Retiro de los seminaristas en el desierto de Judea | Custodia Terrae Sanctae

Retiro de los seminaristas en el desierto de Judea

Como todos los meses, también este mes de diciembre la fraternidad del estudiantado ha hecho su retiro. Por estar en el tiempo de Adviento este retiro se ha desarrollado de forma inusual. La primera parte la hemos celebrado en el desierto de Judea (Wadi al-Quelt), y la segunda en Belén. ¿Por qué en el desierto? Desde siempre, el desierto ha sido el “lugar teológico” para el encuentro entre Dios y el hombre, entre Dios y su pueblo.

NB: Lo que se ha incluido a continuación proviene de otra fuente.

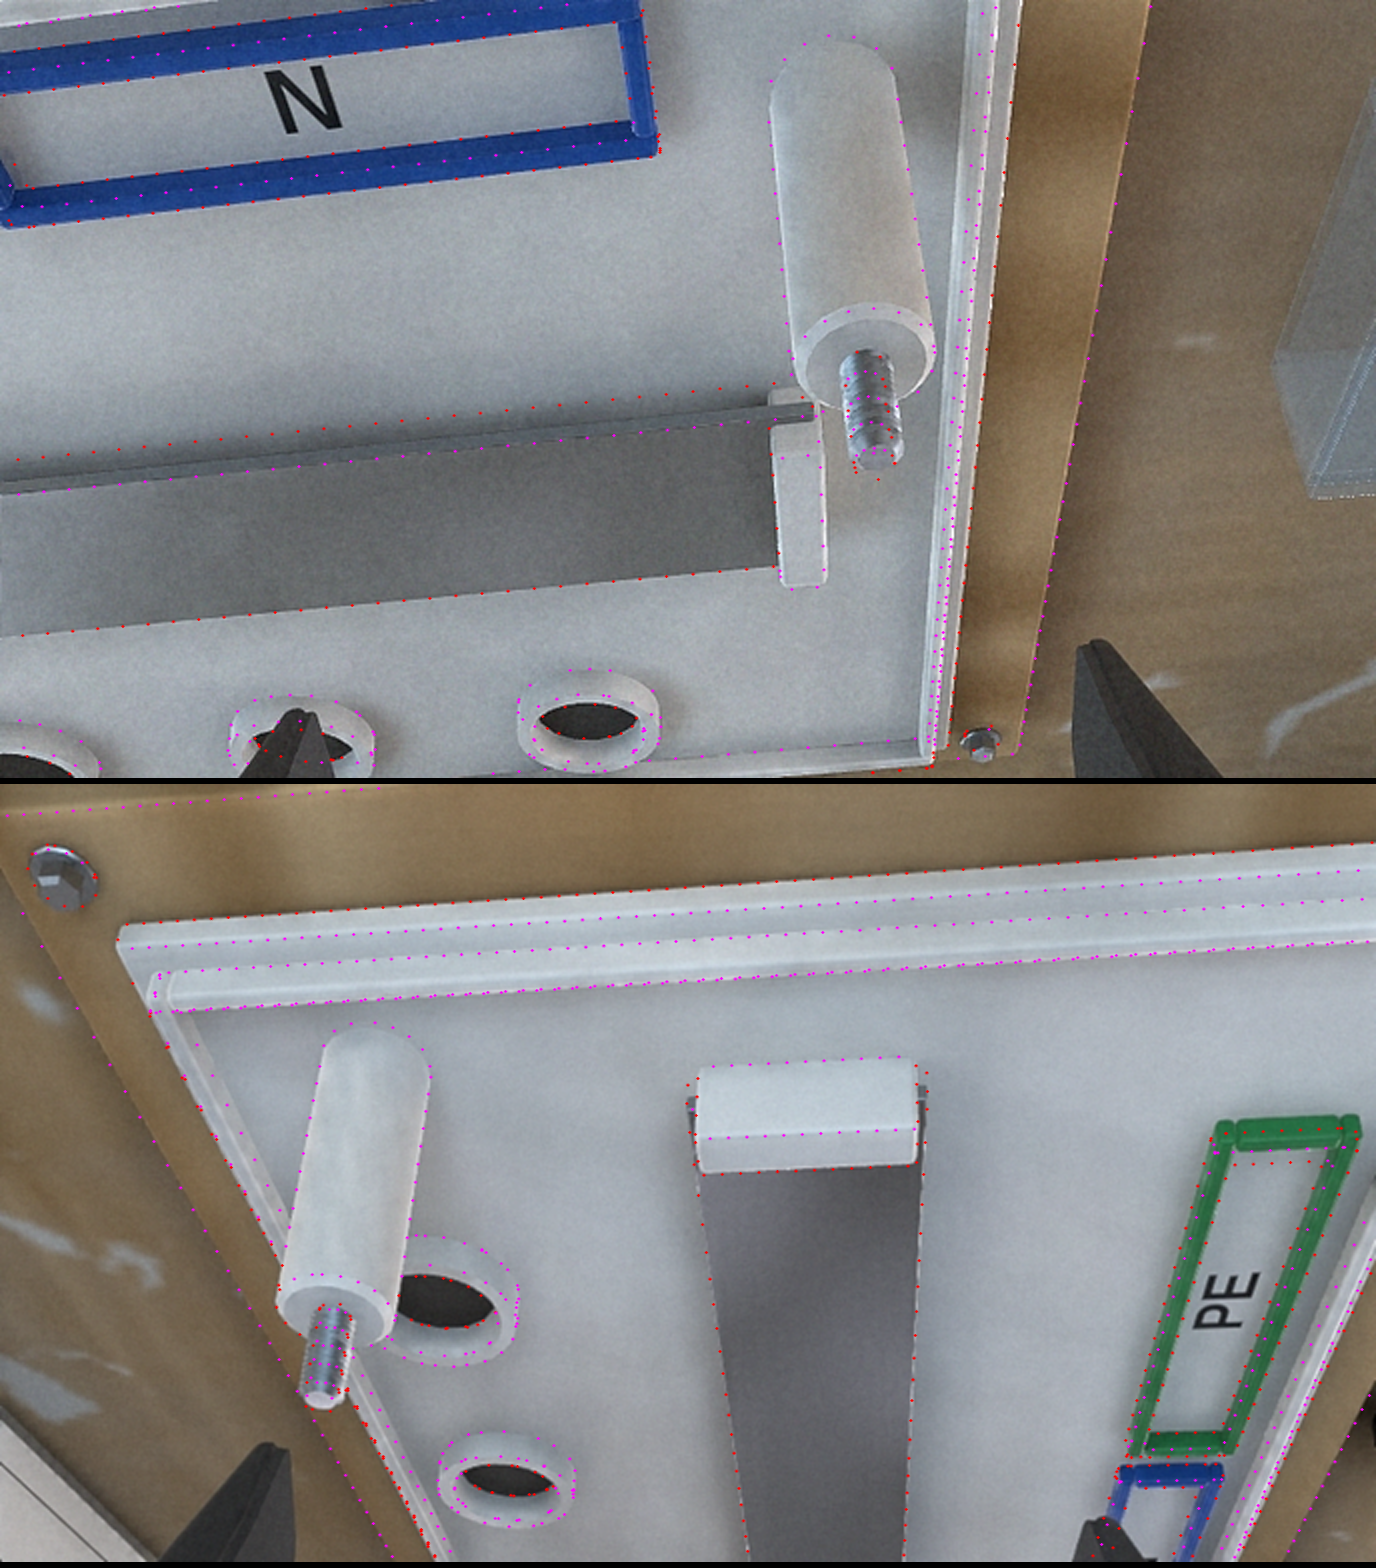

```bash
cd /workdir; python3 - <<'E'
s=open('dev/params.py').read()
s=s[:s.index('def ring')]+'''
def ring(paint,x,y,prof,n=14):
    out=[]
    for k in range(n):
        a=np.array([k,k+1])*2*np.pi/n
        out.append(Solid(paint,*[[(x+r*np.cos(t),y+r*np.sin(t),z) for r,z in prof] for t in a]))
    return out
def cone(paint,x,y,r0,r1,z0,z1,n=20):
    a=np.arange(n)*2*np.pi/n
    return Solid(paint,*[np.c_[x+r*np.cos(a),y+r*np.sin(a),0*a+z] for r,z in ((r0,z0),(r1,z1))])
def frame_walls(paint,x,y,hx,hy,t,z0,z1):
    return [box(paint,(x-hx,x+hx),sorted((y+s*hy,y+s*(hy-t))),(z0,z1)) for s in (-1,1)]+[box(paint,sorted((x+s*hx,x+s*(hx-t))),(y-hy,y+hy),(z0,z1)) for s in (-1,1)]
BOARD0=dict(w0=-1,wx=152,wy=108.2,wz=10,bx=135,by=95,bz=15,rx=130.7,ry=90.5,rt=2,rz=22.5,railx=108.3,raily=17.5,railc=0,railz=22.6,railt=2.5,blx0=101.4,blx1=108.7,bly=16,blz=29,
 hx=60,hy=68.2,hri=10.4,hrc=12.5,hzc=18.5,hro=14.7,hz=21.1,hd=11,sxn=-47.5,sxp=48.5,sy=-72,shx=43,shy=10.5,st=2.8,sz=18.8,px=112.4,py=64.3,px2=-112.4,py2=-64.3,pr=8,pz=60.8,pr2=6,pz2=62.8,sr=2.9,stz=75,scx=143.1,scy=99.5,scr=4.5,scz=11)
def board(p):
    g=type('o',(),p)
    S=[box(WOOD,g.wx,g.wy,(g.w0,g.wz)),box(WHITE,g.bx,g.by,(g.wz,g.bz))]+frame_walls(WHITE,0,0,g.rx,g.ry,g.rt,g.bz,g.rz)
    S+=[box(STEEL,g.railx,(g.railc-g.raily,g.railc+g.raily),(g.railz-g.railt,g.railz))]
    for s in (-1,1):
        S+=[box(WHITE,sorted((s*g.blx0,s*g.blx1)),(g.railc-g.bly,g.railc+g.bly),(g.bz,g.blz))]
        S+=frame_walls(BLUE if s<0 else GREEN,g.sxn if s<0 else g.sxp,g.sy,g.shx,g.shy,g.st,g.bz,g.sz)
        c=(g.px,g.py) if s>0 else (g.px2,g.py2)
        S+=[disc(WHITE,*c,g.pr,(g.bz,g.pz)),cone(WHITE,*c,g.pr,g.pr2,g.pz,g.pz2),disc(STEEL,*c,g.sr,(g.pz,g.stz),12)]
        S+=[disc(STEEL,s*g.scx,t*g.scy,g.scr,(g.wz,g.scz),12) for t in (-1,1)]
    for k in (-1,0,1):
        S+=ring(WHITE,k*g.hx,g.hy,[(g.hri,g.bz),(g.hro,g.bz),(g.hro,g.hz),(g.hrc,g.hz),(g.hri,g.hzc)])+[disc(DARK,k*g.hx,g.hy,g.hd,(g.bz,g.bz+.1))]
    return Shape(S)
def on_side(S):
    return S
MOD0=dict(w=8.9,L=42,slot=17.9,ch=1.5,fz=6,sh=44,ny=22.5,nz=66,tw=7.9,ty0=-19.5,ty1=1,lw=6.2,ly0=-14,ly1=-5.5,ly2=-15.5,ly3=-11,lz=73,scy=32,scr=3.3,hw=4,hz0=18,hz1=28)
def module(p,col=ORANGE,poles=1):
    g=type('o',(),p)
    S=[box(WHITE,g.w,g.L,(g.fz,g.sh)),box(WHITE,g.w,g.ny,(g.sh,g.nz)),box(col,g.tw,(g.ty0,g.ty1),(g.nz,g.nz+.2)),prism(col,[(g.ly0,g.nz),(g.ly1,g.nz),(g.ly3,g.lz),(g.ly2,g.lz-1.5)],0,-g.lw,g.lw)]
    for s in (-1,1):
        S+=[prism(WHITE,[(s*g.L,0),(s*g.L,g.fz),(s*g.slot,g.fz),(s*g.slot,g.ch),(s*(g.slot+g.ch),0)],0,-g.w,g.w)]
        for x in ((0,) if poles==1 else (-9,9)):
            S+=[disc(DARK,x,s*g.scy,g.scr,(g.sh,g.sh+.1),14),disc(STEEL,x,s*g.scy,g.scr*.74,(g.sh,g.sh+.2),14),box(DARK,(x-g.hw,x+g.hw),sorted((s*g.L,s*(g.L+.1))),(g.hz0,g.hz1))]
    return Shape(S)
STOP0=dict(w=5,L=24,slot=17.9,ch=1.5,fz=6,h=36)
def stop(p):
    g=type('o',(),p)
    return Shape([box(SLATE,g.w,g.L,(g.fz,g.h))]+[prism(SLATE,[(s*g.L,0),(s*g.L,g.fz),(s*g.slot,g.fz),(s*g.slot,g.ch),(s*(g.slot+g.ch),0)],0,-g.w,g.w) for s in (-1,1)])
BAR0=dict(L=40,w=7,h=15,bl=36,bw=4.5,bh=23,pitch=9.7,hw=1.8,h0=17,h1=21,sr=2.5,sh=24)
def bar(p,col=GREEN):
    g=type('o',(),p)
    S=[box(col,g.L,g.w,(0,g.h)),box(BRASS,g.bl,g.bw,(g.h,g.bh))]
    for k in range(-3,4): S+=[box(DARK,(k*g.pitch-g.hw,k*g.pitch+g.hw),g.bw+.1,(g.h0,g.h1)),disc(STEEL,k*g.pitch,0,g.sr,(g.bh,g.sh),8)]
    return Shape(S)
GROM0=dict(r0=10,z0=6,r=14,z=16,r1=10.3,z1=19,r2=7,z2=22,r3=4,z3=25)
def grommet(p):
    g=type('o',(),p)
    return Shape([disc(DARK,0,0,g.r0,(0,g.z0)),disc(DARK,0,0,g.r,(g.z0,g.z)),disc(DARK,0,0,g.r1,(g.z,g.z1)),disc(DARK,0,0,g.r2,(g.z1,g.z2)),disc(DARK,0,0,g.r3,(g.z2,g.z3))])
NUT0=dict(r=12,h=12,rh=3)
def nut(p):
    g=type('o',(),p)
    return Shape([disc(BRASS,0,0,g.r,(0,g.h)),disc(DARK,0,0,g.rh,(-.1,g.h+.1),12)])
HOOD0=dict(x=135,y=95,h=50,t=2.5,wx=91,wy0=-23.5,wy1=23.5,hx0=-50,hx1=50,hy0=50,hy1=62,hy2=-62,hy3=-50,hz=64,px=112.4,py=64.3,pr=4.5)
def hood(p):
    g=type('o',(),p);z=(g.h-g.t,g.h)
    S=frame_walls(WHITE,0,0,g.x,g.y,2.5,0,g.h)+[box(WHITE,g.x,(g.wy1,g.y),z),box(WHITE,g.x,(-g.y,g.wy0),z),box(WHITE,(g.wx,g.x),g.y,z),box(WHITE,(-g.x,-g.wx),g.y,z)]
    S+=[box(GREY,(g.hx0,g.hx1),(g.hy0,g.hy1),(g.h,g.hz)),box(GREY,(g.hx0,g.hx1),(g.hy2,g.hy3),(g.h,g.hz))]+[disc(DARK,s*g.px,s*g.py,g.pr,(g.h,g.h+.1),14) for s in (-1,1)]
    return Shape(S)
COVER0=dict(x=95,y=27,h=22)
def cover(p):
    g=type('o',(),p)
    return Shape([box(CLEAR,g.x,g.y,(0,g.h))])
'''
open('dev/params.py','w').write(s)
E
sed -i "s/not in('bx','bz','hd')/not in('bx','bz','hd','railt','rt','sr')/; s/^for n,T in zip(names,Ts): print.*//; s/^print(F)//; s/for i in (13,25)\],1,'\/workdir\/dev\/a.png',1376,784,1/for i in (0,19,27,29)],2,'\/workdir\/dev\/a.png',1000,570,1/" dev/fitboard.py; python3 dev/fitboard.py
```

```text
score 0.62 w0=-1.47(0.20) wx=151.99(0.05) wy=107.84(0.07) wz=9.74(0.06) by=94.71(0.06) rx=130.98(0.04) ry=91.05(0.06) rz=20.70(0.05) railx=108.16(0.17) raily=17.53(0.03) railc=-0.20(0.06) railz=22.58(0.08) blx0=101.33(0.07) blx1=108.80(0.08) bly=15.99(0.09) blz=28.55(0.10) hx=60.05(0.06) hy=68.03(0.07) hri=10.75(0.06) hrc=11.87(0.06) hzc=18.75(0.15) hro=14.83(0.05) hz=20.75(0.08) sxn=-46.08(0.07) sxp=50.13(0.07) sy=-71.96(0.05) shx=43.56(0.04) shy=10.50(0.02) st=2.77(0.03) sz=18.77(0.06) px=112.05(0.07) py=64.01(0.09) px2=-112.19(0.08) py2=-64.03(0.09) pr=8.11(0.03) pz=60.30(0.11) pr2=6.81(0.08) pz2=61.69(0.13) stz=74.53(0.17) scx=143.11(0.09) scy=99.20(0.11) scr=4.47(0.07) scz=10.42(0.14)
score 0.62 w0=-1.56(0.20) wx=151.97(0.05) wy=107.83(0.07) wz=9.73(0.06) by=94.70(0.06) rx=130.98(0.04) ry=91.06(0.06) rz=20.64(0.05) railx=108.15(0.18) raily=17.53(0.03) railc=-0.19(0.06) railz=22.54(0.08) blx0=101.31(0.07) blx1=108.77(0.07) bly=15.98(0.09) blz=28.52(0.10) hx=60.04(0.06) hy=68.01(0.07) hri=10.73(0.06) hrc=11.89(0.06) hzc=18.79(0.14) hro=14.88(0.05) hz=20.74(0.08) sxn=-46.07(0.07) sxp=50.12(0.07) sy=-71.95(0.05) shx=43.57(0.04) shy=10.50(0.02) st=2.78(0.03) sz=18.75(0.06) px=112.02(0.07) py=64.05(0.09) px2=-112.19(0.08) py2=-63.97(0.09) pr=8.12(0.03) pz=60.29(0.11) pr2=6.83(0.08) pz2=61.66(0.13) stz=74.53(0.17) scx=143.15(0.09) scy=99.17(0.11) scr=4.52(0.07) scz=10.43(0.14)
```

El pueblo, en marcha hacia la Tierra prometida, fue conducido al desierto y allí recibió la Ley. El desierto es el lugar adonde se retira el profeta Elías antes de cumplir con su misión. En el desierto, Juan el Precursor se prepara para anunciar la venida del Mesías. Y finalmente, Jesús, tras el bautismo en el Jordán, es empujado por el Espíritu hacia el desierto, antes de iniciar su ministerio.

El desierto es un crisol donde uno puede llorar -como hizo el pueblo elegido- por aquello que ya no tiene, o donde se pueden vencer con éxito -como hizo Jesús- todas las tentaciones, poniendo el espíritu en forma. ¡Por eso! El desierto es un lugar de purificación que pone en el punto de mira la esencia misma del hombre, un lugar que permita buscar lo esencial y verdadero, que invita al recogimiento y a la intimidad con Aquel que, en la soledad, se deja encontrar, nos llena de su amor, nos muestra su fidelidad y nos da nuevas fuerzas y entusiasmo para seguir por un camino nuevo. Estar en el desierto significa lanzarse a un nuevo lugar para, paso a paso, llegar a un modo de ser nuevo, un estado de vida nuevo.

Empapados de todo esto, también nosotros, puestos en el camino de los “buscadores de Dios”, nos hemos abandonado en este “lugar”. Hemos dejado espacio a la Palabra de Dios que, como de costumbre, es radical: “Que se alegren el desierto y la tierra árida… la tierra seca se transformará en fuentes de agua” (Is 35, 1.7), “transformaré el desierto en un lago de agua, la tierra árida en zona de fuentes” (Is 41, 18).

Todas estas maravillas de gracia las reconocemos como ya cumplidas por el Señor en el mundo con su Encarnación, fuente de salvación para toda la humanidad. El Señor las ha cumplido en nuestra vida de hombres, de creyentes, de religiosos, y las llevará a término el día de su última venida. Nuestro encontrarle y dejarnos encontrar por Él, en el desierto, no podía acabar allí. En Belén, el encender la última vela de la corona del Adviento durante las vísperas, nos ha hecho ser más conscientes de que el recuerdo del nacimiento del Señor se acerca. Le hemos renovado nuestra disponibilidad, que es por toda la vida, a atenderle, a acogerle. Por eso hemos cantado el himno que la Iglesia siempre ha cantado: “¡Marana tha, ven Señor!”. Sí, porque celebrar la Navidad no sólo significa hacer memoria de la venida de Cristo a la tierra sino, sobre todo, hacerle espacio en nuestra vida para generarlo en la fe y darle a luz en los hermanos.

Terminadas las vísperas hemos tenido incluso la posibilidad de rezar en la santa Gruta. El día ha acabado con una cena fraterna y la vuelta al convento.

A vosotros, lectores que leéis nuestra crónica, os deseamos una buena preparación para la Natividad del Señor. ¡Que se encarne en vuestra vida!